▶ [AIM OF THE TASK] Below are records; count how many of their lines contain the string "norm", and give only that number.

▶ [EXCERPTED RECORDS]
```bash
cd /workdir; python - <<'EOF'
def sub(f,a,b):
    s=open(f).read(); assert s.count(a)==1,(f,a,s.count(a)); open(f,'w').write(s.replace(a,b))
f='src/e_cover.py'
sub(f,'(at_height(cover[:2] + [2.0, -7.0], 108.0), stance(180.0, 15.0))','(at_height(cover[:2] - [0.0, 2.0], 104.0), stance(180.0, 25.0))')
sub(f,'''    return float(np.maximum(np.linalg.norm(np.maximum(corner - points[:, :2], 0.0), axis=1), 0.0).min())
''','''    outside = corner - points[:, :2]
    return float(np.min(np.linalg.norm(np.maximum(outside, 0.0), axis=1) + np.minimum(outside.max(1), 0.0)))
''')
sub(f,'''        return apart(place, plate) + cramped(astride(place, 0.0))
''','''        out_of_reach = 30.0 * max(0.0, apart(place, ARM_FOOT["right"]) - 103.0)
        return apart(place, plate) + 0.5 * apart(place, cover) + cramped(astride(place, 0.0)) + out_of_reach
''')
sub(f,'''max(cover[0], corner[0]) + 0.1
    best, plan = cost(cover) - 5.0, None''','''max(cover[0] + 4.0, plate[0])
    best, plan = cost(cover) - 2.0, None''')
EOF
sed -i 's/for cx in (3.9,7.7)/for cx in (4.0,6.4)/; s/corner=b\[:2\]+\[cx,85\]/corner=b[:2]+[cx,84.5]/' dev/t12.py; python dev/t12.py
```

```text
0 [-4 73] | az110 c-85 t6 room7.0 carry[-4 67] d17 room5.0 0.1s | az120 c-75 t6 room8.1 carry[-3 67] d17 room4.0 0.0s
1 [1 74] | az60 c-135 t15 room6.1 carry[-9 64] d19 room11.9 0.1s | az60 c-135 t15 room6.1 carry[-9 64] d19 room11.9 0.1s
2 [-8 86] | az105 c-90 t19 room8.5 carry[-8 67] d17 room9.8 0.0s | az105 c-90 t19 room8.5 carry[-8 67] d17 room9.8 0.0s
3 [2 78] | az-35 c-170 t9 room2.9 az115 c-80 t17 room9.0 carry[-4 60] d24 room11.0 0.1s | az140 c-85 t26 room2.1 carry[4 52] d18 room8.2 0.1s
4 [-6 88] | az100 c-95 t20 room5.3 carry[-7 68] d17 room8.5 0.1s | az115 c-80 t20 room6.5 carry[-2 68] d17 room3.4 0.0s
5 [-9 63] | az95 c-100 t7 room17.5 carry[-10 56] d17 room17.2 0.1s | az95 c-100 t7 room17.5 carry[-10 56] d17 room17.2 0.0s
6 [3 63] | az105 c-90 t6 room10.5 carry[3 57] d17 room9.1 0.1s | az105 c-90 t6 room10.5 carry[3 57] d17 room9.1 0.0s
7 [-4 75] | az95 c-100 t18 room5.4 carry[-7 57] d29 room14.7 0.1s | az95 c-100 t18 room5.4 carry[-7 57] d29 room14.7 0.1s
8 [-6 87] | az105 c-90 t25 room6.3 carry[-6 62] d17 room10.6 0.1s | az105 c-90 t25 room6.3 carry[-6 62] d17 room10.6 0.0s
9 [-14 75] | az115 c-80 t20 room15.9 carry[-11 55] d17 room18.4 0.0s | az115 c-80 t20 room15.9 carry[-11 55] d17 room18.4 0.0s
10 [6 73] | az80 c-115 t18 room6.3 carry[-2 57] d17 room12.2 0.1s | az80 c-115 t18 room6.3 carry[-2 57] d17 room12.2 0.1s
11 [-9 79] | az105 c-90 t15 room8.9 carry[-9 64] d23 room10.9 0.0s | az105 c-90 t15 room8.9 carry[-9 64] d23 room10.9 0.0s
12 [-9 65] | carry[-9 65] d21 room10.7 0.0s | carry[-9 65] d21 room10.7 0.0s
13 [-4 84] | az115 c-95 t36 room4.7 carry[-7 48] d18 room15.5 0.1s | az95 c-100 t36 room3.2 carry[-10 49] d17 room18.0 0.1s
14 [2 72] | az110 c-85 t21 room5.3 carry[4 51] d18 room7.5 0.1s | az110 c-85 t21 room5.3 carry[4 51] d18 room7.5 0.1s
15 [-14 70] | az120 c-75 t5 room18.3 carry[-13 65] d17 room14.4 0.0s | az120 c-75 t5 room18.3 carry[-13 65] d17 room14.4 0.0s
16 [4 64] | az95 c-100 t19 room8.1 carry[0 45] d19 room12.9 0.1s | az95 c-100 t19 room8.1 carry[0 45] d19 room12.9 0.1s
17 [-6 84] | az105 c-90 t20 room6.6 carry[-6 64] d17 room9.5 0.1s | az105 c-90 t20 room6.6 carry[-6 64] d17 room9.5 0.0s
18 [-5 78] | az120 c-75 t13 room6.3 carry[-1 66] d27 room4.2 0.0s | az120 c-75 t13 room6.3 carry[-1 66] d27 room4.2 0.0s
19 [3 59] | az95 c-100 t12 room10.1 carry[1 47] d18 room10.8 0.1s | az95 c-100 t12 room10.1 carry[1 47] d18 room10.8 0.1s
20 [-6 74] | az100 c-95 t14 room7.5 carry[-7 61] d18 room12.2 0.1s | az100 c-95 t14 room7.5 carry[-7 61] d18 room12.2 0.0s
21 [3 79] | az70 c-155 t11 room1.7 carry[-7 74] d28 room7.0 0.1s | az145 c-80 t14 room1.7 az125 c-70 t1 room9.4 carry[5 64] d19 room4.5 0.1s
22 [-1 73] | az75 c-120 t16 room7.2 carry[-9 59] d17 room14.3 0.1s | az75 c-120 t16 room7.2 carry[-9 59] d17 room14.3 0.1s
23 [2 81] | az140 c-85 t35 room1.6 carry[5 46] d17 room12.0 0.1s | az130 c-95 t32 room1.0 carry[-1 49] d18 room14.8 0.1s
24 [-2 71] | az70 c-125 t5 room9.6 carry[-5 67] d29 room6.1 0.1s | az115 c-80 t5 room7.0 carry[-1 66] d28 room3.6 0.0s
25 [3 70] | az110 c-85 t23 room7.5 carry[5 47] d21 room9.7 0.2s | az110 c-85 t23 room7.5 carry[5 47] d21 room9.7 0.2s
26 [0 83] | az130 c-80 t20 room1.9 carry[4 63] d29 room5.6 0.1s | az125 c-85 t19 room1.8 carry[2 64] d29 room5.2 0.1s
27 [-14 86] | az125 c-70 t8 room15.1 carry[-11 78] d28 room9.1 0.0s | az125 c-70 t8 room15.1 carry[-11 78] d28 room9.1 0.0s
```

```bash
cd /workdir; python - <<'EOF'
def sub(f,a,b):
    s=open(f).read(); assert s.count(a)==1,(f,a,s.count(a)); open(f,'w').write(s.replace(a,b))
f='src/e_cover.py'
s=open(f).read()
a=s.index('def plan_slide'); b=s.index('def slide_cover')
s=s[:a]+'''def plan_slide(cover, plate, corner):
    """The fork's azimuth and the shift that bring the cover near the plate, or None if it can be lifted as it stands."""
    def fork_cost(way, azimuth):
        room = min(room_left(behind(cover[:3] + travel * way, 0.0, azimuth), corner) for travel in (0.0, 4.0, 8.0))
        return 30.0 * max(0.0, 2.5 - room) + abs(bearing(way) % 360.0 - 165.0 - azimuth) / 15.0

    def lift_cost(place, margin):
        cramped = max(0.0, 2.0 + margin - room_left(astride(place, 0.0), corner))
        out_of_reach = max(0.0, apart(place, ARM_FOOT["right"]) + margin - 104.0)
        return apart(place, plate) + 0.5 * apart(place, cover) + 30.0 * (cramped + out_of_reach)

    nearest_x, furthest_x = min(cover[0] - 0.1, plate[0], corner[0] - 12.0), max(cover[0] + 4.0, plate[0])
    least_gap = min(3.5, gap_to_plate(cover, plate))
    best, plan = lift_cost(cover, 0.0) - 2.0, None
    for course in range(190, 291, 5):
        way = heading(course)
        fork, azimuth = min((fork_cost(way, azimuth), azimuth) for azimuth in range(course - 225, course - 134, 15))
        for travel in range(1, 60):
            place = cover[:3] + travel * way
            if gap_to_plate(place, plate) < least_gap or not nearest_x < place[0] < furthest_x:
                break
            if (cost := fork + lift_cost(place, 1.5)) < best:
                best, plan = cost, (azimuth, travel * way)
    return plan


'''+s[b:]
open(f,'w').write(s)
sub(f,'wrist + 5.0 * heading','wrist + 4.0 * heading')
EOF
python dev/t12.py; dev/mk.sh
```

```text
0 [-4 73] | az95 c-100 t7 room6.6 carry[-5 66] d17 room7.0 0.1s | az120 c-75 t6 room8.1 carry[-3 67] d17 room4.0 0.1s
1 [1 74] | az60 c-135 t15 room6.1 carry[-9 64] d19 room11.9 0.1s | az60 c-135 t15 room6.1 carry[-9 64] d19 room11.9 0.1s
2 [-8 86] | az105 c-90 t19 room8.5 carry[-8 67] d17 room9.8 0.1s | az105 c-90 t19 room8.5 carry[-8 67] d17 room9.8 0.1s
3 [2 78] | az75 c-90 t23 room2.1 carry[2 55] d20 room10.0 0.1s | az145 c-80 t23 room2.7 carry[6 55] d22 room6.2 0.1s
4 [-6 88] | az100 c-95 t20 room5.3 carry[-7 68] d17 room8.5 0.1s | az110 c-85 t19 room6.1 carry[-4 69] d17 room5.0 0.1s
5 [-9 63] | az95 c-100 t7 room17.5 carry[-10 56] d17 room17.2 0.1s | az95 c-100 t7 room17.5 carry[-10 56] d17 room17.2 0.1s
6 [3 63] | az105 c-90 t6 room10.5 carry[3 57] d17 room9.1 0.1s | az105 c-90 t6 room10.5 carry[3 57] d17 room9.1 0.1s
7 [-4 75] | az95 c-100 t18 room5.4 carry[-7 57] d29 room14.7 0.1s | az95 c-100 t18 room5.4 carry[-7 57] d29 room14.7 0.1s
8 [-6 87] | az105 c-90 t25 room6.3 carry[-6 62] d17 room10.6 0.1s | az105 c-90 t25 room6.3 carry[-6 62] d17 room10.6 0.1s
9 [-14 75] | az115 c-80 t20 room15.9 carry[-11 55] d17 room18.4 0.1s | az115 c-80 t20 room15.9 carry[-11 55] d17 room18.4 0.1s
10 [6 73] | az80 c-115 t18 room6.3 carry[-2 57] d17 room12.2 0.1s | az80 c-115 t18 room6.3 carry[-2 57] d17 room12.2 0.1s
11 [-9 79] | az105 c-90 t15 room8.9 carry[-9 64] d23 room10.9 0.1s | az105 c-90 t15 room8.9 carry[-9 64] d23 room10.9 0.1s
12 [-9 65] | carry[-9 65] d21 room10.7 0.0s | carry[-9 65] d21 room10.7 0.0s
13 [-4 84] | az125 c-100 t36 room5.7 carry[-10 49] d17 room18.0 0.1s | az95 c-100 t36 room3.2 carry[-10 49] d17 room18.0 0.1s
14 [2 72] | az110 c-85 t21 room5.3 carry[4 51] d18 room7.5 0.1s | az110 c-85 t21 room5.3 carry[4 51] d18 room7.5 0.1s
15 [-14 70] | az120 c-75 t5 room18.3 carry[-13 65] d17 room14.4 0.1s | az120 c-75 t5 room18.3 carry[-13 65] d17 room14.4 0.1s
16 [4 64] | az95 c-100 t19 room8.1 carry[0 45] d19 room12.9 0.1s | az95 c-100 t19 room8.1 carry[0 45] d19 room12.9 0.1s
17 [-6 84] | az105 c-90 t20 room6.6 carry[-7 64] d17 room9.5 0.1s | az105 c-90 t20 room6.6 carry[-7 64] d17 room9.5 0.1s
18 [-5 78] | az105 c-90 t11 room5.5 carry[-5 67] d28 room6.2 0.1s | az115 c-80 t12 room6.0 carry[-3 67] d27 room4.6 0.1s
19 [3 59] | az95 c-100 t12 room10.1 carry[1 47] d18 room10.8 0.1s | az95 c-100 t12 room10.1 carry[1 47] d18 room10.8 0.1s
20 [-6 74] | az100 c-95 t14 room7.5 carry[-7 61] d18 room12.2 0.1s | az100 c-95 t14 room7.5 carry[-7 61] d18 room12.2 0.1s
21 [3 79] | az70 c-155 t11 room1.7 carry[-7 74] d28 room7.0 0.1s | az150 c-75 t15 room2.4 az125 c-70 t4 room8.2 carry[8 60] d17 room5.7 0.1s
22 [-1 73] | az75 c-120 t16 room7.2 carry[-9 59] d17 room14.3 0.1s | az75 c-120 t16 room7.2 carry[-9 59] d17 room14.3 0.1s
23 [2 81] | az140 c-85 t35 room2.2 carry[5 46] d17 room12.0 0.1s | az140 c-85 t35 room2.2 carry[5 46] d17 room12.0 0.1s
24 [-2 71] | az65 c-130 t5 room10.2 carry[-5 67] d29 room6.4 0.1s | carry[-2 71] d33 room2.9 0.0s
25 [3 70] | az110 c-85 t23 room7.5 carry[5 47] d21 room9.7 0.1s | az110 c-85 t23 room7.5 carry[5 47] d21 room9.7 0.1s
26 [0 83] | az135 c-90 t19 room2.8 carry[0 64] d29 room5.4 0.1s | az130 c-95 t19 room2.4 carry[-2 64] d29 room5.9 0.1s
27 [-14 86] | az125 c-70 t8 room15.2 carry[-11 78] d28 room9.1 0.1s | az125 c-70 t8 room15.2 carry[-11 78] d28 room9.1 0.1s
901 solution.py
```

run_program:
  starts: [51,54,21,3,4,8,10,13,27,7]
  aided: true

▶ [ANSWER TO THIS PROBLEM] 2